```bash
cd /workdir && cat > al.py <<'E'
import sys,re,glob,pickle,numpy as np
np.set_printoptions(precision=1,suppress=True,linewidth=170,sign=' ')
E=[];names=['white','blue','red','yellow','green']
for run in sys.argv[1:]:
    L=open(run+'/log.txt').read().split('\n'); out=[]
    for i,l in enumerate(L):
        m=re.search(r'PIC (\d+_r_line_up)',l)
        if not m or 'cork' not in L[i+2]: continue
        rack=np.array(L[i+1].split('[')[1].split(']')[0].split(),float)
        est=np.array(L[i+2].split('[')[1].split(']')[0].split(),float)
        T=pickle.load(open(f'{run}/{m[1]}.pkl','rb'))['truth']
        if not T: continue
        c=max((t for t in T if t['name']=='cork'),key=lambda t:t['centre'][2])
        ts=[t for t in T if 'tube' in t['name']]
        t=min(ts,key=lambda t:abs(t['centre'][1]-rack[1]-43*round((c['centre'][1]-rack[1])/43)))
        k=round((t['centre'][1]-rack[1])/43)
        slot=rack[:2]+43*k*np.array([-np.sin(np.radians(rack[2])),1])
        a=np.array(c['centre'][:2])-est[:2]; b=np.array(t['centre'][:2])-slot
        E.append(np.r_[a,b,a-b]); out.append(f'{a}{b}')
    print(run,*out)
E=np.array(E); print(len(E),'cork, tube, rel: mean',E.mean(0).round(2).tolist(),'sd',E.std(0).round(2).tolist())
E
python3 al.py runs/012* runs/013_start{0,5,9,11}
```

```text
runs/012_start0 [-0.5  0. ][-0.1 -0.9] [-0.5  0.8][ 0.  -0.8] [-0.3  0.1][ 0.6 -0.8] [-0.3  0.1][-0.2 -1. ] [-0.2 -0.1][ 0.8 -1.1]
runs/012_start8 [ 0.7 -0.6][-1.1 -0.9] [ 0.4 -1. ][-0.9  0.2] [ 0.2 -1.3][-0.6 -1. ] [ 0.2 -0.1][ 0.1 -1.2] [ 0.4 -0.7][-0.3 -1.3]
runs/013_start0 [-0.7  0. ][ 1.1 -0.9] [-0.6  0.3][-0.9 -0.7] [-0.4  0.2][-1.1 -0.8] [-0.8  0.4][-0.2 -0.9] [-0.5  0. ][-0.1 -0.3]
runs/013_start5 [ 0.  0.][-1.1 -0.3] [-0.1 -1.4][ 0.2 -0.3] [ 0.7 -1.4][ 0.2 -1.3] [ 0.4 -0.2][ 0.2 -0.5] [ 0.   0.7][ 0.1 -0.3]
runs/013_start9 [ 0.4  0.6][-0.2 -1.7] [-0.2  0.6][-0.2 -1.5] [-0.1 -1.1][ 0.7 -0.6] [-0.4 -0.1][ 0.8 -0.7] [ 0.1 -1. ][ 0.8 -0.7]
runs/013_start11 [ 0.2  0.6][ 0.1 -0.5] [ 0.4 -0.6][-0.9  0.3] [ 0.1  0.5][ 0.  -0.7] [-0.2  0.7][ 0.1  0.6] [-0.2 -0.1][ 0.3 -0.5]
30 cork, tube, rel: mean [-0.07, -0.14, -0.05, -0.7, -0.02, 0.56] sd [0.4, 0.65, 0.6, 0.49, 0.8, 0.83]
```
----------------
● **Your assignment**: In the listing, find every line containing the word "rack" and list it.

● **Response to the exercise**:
        rack=np.array(L[i+1].split('[')[1].split(']')[0].split(),float)
        t=min(ts,key=lambda t:abs(t['centre'][1]-rack[1]-43*round((c['centre'][1]-rack[1])/43)))
        k=round((t['centre'][1]-rack[1])/43)
        slot=rack[:2]+43*k*np.array([-np.sin(np.radians(rack[2])),1])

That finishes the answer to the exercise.